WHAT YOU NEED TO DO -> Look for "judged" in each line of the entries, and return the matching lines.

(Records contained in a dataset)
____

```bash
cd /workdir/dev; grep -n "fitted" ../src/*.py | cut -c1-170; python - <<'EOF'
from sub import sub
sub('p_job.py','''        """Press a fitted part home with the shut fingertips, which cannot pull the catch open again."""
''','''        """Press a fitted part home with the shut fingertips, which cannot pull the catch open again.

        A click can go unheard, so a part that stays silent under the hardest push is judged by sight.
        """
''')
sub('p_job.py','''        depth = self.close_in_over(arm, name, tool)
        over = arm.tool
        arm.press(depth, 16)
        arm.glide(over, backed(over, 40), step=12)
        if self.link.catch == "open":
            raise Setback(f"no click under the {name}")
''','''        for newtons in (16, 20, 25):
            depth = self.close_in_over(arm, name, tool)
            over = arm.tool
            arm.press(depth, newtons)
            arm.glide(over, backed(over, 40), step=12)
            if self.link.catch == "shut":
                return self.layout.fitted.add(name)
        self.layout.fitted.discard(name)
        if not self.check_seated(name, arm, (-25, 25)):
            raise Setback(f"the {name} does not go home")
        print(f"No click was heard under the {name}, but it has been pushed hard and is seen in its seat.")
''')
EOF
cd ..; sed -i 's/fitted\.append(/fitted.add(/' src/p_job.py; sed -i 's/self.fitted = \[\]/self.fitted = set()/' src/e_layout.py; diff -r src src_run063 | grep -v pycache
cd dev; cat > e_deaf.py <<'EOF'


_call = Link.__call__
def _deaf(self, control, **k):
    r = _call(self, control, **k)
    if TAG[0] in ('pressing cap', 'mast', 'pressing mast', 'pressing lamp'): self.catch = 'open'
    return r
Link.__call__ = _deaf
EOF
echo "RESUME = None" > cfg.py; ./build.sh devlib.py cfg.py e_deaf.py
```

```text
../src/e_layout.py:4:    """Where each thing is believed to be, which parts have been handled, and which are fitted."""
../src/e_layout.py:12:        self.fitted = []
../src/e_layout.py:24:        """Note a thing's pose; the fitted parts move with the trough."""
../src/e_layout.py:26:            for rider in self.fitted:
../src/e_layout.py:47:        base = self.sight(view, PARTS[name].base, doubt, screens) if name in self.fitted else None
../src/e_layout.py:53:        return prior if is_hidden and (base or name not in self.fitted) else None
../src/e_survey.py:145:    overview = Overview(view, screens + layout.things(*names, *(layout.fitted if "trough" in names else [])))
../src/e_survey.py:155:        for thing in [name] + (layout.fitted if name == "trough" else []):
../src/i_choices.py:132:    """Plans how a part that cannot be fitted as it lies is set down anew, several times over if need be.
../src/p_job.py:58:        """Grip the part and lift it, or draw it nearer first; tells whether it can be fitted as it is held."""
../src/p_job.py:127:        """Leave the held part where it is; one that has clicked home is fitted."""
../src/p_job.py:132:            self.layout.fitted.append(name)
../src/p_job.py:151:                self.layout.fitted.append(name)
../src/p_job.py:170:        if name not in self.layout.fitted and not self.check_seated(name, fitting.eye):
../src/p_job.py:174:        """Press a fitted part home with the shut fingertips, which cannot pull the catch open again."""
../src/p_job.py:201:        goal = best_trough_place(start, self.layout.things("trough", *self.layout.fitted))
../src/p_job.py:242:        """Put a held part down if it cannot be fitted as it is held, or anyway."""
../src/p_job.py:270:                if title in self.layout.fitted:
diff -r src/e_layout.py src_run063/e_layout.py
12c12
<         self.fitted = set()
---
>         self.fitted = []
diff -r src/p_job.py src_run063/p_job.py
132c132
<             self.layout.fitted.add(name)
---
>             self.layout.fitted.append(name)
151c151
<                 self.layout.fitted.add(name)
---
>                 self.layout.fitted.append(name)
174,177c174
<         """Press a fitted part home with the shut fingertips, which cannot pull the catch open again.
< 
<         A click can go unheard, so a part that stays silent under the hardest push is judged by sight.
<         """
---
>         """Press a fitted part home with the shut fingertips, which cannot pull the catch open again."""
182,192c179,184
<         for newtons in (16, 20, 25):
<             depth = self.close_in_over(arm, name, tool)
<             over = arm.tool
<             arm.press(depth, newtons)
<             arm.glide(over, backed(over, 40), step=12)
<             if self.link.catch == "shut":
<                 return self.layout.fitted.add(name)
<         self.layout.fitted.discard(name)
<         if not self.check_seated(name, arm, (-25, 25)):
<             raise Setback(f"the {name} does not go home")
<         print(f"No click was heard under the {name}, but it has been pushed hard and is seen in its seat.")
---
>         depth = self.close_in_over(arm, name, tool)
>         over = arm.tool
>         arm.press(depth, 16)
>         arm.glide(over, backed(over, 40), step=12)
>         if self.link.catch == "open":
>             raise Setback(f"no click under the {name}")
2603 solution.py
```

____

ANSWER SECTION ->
        A click can go unheard, so a part that stays silent under the hardest push is judged by sight.
<         A click can go unheard, so a part that stays silent under the hardest push is judged by sight.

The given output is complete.